Так протекли два года моей службы в армии и членом Южного общества. Меня часто удивляли память Пестеля и способность его заниматься постоянно важными делами, которых он был главой, и полком, которым он командовал отлично и чрезвычайно легко, как бы спустя рукава, так что однажды корпусный командир Рудевич про него сказал: «Удивляюсь, как Пестель занимается шагистикой, тогда как этой умной голове только и быть министром, посланником!»

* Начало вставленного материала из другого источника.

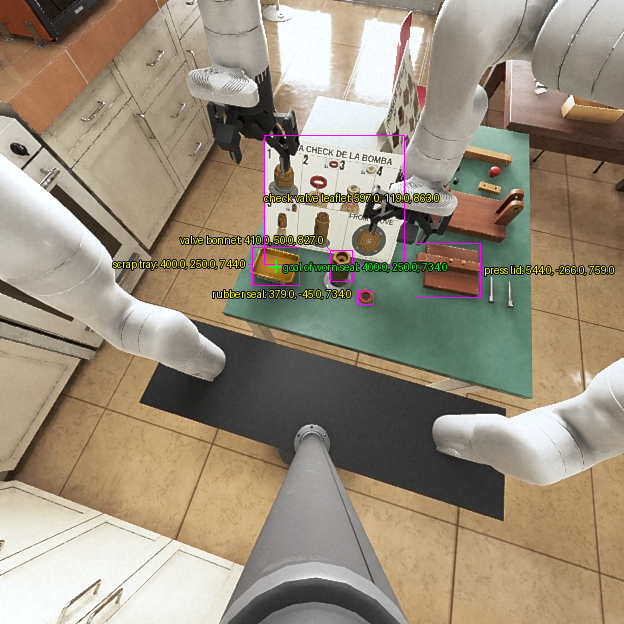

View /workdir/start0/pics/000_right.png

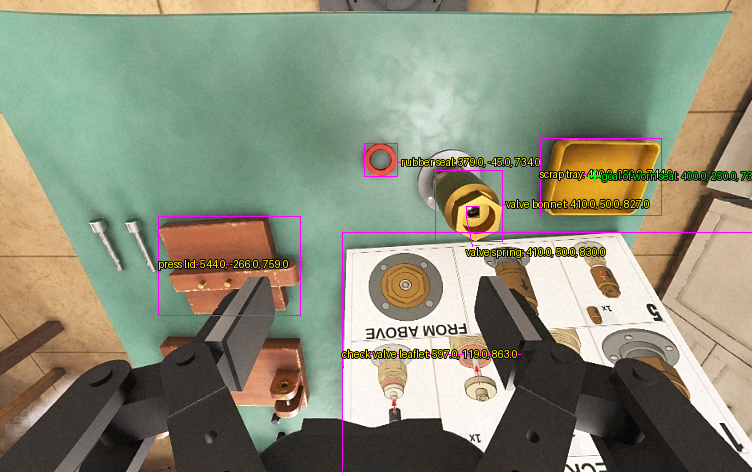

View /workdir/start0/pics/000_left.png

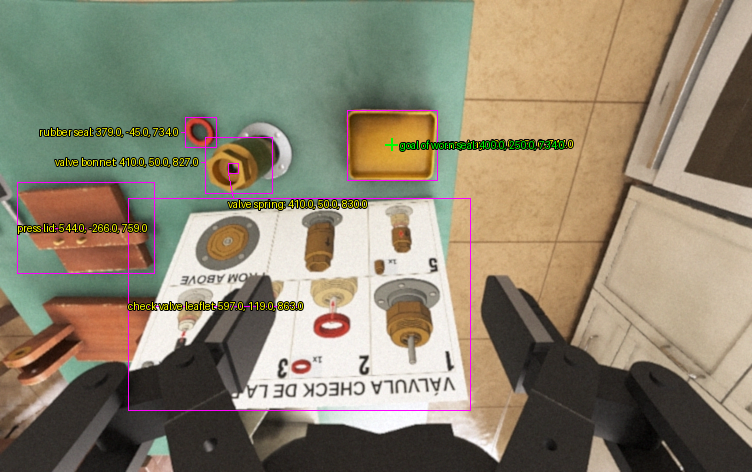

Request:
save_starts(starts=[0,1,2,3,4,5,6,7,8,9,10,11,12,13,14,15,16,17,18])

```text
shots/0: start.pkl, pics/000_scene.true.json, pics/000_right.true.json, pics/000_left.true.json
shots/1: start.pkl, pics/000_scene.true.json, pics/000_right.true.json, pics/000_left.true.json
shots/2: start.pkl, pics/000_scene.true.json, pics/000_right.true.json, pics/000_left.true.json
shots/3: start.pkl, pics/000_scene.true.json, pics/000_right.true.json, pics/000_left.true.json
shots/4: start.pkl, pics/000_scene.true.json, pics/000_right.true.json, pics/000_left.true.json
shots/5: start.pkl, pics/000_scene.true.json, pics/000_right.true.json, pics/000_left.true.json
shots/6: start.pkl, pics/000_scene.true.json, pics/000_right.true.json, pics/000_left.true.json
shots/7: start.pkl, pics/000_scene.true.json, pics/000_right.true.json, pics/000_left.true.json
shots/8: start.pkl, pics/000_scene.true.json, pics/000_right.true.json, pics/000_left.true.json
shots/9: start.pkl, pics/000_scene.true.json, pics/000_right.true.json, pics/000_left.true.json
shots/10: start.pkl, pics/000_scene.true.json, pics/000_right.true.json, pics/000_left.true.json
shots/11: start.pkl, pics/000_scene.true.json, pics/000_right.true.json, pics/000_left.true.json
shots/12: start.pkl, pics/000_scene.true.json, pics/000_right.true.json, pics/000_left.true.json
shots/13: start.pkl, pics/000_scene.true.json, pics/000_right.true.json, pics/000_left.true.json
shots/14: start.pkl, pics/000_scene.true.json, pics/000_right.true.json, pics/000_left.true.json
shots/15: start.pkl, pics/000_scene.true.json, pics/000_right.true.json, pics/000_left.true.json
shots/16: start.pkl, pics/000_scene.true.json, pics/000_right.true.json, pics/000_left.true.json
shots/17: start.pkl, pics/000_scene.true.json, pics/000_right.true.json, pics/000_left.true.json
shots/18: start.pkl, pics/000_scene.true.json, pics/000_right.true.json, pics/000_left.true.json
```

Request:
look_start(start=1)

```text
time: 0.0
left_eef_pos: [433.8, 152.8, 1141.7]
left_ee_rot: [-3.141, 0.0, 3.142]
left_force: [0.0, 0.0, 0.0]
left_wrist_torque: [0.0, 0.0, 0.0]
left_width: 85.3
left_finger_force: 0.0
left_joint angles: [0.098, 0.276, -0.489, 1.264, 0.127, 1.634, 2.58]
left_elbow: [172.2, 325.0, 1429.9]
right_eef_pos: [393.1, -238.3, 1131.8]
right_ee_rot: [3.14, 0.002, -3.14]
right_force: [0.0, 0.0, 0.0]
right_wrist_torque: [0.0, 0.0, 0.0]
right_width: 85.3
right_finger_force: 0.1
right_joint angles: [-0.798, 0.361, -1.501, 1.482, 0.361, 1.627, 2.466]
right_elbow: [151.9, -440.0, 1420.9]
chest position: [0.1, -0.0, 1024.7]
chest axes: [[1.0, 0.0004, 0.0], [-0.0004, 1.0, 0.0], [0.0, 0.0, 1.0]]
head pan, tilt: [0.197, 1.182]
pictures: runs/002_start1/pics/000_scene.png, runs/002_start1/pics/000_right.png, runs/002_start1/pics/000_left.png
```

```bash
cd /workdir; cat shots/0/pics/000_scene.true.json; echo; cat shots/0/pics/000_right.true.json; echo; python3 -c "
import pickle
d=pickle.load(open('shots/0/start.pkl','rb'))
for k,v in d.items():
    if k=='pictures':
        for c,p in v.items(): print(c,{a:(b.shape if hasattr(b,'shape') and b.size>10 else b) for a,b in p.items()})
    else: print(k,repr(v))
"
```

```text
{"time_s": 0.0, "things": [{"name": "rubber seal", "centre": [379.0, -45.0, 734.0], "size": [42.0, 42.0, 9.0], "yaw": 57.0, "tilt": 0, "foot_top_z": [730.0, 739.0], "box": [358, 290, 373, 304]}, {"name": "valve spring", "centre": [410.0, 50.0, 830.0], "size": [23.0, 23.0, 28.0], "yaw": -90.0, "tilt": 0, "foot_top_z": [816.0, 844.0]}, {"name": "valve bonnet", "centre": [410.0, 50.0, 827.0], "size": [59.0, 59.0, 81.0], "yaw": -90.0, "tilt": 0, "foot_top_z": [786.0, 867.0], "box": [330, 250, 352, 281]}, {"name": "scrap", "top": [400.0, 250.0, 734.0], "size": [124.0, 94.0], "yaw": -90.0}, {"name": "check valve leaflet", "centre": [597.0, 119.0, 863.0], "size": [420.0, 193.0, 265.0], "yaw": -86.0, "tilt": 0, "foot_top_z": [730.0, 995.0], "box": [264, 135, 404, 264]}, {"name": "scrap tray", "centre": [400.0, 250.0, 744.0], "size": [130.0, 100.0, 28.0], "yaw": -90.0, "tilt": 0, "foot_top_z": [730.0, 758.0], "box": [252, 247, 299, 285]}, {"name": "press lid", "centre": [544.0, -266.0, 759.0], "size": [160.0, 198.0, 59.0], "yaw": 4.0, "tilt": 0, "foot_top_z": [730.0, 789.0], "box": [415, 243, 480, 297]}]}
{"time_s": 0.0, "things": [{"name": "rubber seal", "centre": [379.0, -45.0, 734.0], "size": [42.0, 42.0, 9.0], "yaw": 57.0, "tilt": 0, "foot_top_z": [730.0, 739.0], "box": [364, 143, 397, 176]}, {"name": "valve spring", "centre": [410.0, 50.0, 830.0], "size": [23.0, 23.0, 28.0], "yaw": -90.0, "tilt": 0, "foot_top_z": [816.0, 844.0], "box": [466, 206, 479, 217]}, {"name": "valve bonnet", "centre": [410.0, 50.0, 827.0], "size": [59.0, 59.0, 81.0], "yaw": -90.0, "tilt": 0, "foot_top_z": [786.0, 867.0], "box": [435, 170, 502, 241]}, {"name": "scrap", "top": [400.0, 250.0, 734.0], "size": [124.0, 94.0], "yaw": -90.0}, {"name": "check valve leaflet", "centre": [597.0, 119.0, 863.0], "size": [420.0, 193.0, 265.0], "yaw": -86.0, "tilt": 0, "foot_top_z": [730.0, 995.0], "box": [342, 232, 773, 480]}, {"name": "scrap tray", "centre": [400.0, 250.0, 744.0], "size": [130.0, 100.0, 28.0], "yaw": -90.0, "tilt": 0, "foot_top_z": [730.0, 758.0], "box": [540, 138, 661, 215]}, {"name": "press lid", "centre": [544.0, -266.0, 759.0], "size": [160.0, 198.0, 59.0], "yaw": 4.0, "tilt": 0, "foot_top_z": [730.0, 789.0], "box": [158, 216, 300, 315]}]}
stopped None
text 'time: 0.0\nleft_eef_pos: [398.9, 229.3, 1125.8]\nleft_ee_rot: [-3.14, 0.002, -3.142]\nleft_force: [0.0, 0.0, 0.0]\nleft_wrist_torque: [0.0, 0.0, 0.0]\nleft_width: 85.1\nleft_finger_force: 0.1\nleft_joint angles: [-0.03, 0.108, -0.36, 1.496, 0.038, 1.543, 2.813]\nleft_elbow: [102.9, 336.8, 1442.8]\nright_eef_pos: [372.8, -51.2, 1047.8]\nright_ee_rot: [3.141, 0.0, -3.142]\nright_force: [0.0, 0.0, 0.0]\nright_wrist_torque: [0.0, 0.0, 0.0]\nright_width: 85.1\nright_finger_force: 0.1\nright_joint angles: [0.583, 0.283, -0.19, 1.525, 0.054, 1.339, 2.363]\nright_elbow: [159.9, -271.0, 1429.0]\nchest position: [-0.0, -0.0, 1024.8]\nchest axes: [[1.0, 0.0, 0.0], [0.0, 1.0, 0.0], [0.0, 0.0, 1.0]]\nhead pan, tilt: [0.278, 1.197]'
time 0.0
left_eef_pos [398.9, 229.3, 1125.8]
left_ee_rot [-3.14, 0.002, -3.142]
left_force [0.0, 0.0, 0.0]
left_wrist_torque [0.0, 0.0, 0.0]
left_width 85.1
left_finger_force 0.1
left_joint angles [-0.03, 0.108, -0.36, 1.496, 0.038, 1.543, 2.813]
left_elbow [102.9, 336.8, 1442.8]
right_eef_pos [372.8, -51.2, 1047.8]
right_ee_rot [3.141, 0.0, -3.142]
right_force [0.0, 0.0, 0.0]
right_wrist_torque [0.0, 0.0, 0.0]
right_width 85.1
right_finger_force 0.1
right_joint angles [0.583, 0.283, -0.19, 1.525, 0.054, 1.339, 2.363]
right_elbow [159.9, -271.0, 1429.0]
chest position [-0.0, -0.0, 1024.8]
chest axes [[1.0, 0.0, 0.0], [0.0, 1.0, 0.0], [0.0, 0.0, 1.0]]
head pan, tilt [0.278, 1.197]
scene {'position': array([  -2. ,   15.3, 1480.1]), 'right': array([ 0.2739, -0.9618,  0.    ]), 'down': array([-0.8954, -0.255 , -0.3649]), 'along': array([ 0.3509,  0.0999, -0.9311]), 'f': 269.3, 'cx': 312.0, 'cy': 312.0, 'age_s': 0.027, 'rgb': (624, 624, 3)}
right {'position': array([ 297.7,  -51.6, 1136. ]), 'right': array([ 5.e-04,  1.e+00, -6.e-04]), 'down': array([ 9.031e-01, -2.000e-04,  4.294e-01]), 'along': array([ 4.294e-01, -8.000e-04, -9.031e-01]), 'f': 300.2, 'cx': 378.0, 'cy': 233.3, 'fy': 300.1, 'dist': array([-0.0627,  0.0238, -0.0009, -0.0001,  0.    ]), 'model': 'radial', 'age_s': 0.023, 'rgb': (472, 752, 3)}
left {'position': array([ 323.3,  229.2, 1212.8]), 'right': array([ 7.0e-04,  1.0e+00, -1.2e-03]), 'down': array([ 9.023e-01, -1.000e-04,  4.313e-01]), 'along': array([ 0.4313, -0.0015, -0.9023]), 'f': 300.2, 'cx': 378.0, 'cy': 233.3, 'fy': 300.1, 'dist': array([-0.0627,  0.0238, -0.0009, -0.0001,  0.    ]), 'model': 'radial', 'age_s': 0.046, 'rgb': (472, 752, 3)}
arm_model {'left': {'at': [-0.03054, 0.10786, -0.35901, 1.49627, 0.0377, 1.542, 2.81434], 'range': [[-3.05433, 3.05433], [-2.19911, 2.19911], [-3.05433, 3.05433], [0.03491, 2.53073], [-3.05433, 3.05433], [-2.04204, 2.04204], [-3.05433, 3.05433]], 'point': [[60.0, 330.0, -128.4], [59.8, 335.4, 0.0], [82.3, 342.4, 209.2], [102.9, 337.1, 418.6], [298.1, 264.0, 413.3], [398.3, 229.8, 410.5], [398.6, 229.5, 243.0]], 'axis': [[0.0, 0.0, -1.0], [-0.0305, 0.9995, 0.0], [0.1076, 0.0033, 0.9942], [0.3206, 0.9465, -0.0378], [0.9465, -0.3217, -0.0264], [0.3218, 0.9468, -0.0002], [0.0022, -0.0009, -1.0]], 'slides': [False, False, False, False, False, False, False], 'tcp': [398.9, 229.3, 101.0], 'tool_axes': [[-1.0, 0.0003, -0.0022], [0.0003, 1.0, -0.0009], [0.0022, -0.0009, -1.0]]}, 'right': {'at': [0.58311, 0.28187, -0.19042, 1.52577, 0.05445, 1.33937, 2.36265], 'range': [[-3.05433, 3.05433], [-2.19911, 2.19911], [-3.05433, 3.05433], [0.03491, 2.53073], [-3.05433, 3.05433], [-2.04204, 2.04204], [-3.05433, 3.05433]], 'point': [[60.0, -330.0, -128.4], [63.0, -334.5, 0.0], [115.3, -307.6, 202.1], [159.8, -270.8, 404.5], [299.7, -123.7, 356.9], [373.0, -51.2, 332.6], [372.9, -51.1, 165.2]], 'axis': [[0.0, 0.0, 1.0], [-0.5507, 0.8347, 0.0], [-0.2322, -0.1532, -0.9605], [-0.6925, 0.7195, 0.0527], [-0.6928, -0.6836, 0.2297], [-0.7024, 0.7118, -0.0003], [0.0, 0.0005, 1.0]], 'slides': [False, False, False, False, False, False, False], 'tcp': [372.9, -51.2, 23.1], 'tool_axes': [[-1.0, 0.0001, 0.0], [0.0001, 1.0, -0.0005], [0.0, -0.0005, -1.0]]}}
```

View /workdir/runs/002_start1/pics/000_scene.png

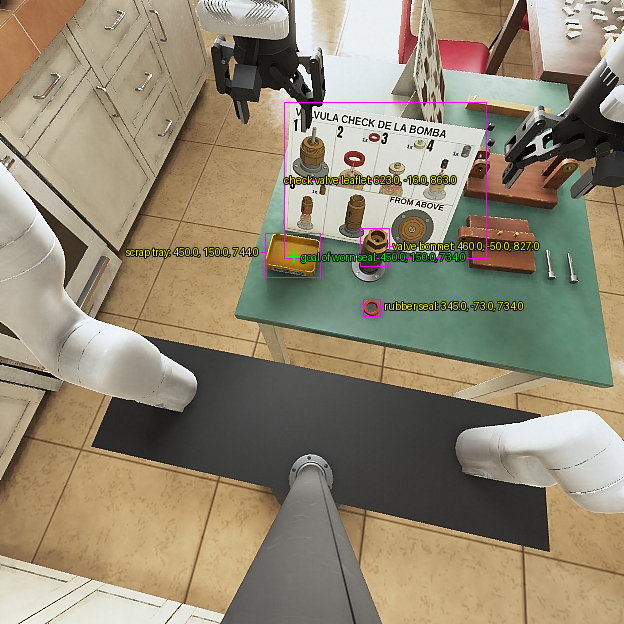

Во время греческого восстания, когда Ипсилантий, быв на службе нашим генералом и приближенным лицом к государю Александру Павловичу, не зная, подготовлены ли его земляки, бросился необдуманно, под влечением своих благородных чувств, в открытую борьбу и пал, вовлекши многих своих товарищей в погибель, — государь наш, державшийся святого союза и строгого non intervention[6], спросил у Витгенштейна, коего армия была расположена на границах волновавшейся Молдавии и Валахии как единоверцев Греции и подданных той же Турции, нет ли в армии человека, способного разъяснить и представить верно положение христианского населения Молдавии и Валахии, граф Витгенштейн указал на Пестеля, который и был отправлен для этой цели. Он исполнил добросовестно свое поручение и писал прямо в собственные руки государю на французском языке. Говорили, что когда государь прочитал это ясное изложение дела и передал Нессельроде, то сей последний будто бы просил государя назвать ему дипломата, который так красно, умно, верно сумел описать настоящее положение Греции и христиан на Востоке, и будто бы государь, улыбнувшись, сказал: «Не более и не менее как армейский полковник. Да, вот какие у меня служат в армии полковники!»
В Тульчине при штабе 2-й армии в мое время служило много замечательных людей, в особенности офицеров Генерального штаба, и можно по справедливости сказать, что армия доведена была до такой степени совершенства, что превосходила своей организацией, устройством все остальные корпуса русские. Эту должную справедливость сам государь на высочайшем смотру 23 года ей отдал.
Главнокомандующий, которого армия обожала, по преклонным летам своим предоставил все управление делами армии своим достойным помощникам и, само собой разумеется, большею частью своему начальнику штаба Киселеву. Я с уважением произношу это имя, оставившее, вероятно, не у одного меня подобные теплые чувства. П. Д. Киселев был тогда лет 37 и во все время исправления должности, столь важной, был добр, доступен, любезен, снисходителен и притом очень красив собой. В ту пору он только что женился на красавице польке, Софии Потоцкой. Несмотря на свои многотрудные занятия, он постоянно находил довольно свободных минут, чтоб обогащать намять свою новыми знаниями, а потому окружал себя людьми учеными и любил с ними проводить время. Проводя свою идею образования, честности, бескорыстия, он мало-помалу заместил закоренелых, отсталых полковых командиров своими адъютантами, из коих назову двух — Абрамова и Бурцева. Сей последний, быв замешан впоследствии по делу тайного общества, счастливо выпутался, несмотря на то что Чернышев всячески старался его погубить. Бурцева сослали на Кавказ только, где он служил с таким отличием, что при Паскевиче вскоре был произведен в генерал-майоры, и Чернышеву как военному министру не раз приходилось в полной форме приносить господу богу благодарение о ниспосланной победе за человека, которого он ненавидел. Бурцев всегда сам лично и прямо набело писал свои реляции государю Николаю Павловичу, и Паскевич, ценя его и чувствуя, что он необходим в войсках Кавказского корпуса, питал к нему особенную любовь. К сожалению, Бурцев не дожил до апогея своей славы. Не зная страха, часто в запальчивости, он впереди всех бросался в самые опасные места, и однажды роковая пуля сразила его смертельно. Умирая, он написал письма к государю, жене и дочери.